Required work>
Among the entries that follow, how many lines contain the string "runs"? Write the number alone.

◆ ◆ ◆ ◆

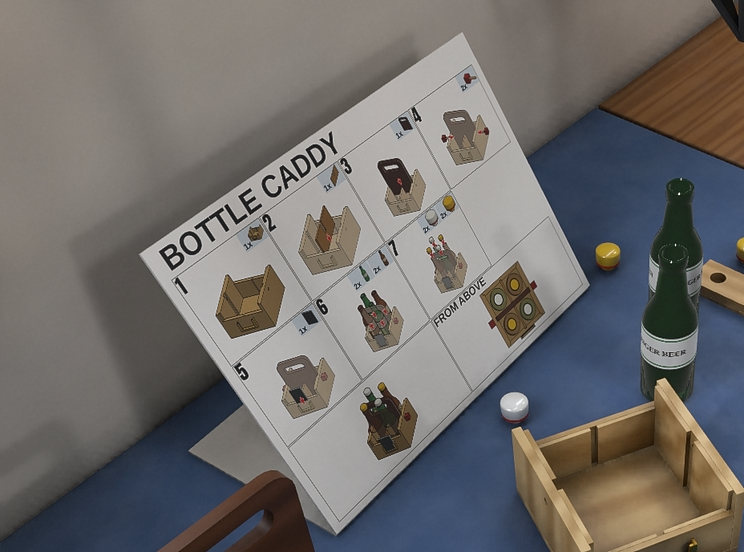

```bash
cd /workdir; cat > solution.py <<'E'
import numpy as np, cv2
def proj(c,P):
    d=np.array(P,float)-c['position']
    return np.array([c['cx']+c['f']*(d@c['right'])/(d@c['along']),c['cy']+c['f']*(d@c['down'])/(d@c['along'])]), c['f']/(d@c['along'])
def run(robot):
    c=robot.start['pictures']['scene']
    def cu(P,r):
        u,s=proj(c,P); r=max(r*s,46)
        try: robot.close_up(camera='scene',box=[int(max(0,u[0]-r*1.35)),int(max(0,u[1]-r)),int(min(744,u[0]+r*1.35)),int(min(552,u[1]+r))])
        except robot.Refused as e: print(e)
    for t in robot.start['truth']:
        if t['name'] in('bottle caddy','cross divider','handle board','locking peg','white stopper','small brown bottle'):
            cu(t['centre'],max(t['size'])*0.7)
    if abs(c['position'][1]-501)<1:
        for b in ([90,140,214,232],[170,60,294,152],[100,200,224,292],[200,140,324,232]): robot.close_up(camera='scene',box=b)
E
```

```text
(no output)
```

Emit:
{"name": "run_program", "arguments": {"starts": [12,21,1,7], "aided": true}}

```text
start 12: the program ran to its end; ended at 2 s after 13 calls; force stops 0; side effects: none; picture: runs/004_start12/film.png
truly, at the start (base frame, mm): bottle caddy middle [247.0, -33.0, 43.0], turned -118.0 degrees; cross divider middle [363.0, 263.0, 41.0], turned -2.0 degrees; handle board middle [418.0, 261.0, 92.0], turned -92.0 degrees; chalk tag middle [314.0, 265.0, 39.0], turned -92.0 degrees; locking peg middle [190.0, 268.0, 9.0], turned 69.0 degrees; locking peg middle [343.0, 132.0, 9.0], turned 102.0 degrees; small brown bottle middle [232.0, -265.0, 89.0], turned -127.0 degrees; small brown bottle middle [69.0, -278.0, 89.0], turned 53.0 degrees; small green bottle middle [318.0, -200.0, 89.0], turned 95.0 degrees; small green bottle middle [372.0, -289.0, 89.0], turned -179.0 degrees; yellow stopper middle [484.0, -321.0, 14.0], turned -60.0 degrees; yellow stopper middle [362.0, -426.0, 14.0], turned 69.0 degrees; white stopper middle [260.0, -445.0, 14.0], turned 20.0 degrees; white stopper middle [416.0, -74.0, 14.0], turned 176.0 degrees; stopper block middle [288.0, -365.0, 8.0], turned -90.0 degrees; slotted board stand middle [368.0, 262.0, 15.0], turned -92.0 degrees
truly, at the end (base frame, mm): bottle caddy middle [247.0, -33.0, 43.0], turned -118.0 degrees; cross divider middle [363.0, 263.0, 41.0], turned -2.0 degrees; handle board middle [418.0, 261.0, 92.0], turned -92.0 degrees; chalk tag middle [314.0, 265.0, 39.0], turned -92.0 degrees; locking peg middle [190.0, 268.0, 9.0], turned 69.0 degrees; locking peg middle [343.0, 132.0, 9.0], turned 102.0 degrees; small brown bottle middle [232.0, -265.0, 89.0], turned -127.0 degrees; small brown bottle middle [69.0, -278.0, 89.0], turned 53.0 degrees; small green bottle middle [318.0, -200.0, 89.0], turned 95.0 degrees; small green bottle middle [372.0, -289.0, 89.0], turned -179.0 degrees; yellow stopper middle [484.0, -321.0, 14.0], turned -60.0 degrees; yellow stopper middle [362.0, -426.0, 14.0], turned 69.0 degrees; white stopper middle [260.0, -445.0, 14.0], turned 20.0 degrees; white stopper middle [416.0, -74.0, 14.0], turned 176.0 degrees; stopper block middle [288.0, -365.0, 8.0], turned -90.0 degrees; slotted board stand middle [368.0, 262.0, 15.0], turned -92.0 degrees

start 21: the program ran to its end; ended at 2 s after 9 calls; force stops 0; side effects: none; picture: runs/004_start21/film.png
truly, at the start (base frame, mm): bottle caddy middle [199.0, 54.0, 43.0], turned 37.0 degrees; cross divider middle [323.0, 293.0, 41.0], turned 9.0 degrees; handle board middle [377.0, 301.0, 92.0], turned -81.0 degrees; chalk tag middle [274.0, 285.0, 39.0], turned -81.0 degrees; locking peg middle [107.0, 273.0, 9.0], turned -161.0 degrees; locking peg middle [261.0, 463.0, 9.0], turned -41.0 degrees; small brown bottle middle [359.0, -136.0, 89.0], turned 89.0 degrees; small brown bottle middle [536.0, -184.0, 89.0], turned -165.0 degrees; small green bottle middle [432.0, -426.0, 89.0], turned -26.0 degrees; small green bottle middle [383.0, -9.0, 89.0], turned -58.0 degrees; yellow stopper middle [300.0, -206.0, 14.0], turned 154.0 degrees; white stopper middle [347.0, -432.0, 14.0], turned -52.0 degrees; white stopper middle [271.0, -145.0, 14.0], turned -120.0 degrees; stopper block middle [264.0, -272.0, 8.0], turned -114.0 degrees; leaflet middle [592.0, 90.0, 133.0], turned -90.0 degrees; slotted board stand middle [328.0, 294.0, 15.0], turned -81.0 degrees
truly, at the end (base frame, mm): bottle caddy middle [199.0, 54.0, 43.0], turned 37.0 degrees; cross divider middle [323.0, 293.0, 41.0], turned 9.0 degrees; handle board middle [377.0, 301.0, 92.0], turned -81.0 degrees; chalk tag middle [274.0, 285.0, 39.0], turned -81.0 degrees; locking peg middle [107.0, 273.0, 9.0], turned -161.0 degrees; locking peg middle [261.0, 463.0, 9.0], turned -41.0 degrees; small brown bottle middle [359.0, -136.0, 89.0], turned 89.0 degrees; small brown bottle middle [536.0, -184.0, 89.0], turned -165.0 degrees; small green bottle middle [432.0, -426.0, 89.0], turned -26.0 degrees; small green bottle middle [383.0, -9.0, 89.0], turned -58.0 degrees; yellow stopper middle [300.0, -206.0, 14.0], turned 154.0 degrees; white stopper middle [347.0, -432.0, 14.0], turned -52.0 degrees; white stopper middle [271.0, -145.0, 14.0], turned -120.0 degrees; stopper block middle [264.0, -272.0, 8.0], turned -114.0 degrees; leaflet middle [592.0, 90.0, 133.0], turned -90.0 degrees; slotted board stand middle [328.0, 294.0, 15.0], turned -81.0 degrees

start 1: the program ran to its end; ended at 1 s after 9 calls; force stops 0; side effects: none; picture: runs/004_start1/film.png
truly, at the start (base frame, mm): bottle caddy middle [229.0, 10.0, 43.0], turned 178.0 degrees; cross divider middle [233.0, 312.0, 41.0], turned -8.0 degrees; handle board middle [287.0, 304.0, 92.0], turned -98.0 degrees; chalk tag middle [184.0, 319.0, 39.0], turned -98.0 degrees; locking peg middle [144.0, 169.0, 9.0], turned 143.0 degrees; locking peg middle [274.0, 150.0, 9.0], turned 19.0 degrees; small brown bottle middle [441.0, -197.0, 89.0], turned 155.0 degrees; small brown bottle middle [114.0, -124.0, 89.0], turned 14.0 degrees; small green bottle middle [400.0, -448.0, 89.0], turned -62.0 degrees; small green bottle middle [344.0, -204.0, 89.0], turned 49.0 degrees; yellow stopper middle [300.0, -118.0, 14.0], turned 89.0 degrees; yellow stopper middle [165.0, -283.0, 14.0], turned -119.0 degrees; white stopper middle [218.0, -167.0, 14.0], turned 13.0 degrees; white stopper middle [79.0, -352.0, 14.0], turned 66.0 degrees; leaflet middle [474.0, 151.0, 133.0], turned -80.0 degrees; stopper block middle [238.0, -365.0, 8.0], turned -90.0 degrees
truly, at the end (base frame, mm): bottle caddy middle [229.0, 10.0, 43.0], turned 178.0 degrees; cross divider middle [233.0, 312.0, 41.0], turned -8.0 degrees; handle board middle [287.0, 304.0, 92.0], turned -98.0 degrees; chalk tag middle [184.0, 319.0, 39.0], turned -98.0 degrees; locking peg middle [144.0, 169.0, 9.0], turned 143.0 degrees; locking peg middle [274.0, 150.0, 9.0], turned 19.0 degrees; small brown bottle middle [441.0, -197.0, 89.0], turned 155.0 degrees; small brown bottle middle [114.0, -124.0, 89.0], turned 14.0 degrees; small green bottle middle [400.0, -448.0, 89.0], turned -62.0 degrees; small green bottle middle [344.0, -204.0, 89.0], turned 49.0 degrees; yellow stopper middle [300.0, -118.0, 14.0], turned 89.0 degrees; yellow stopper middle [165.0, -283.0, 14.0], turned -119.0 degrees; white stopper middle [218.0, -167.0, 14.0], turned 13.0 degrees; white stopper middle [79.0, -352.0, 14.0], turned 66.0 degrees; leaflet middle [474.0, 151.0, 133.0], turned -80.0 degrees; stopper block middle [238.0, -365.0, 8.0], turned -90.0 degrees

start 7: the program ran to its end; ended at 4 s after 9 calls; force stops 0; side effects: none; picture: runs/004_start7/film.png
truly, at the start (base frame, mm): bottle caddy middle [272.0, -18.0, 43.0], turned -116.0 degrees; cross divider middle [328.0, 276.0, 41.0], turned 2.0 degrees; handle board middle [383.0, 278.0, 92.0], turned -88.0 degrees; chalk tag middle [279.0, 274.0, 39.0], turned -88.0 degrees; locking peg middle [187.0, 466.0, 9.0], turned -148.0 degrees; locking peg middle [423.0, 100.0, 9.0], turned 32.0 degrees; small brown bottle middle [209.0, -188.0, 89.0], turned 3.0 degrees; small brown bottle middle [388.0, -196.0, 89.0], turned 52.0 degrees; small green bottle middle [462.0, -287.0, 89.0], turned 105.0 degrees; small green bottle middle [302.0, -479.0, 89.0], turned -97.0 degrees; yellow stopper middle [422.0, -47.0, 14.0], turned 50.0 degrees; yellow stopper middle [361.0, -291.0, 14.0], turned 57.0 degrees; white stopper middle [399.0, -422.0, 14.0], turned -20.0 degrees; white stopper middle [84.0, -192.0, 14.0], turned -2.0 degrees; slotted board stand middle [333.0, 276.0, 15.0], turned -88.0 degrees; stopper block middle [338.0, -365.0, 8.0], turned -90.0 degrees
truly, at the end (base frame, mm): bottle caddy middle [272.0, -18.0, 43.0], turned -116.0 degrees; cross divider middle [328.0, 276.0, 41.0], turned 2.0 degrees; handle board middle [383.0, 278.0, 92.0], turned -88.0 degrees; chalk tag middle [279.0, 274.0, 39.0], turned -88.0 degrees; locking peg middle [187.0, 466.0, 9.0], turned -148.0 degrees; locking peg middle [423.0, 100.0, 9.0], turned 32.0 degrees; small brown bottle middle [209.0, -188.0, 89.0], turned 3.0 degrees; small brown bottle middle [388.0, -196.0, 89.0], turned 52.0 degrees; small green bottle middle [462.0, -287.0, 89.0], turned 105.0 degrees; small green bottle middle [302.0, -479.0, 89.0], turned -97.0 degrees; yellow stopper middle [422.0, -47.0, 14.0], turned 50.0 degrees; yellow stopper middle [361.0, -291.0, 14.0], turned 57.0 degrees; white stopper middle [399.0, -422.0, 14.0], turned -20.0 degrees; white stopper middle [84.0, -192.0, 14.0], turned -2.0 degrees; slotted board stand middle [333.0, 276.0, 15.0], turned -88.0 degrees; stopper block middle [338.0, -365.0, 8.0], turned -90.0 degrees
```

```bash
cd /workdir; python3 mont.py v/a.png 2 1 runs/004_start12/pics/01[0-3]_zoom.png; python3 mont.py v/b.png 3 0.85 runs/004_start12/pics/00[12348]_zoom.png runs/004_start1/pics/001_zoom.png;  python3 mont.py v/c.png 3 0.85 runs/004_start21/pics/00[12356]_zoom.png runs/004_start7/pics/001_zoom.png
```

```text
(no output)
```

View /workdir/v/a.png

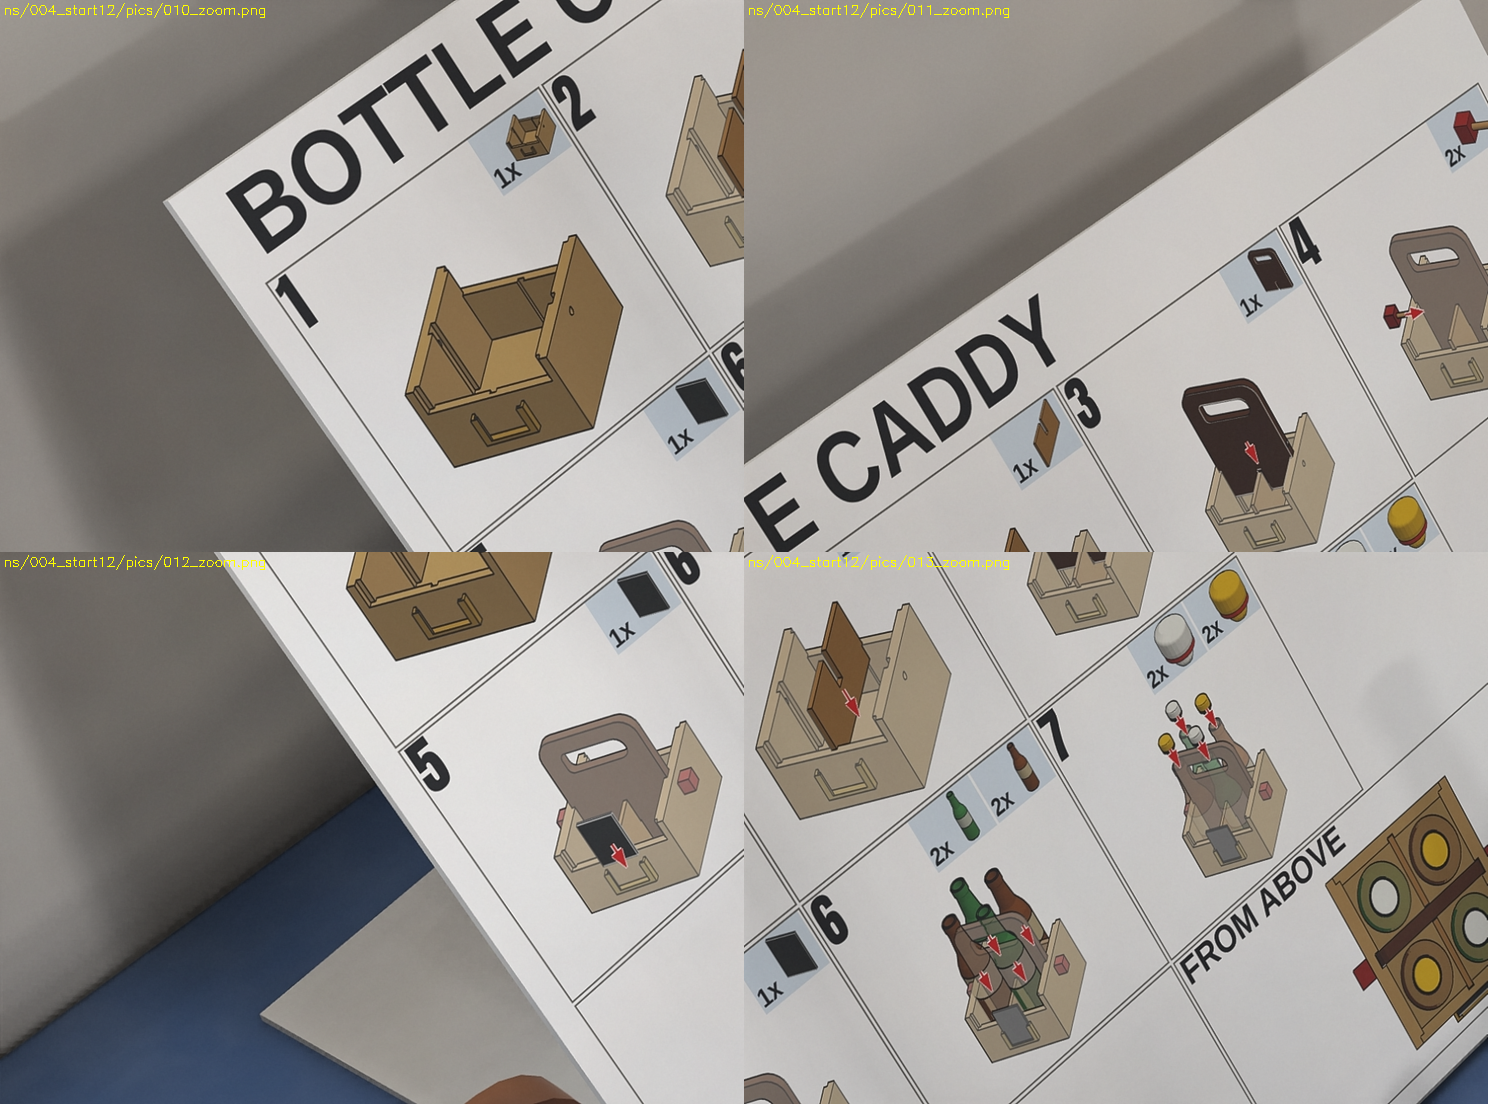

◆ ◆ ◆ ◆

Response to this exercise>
5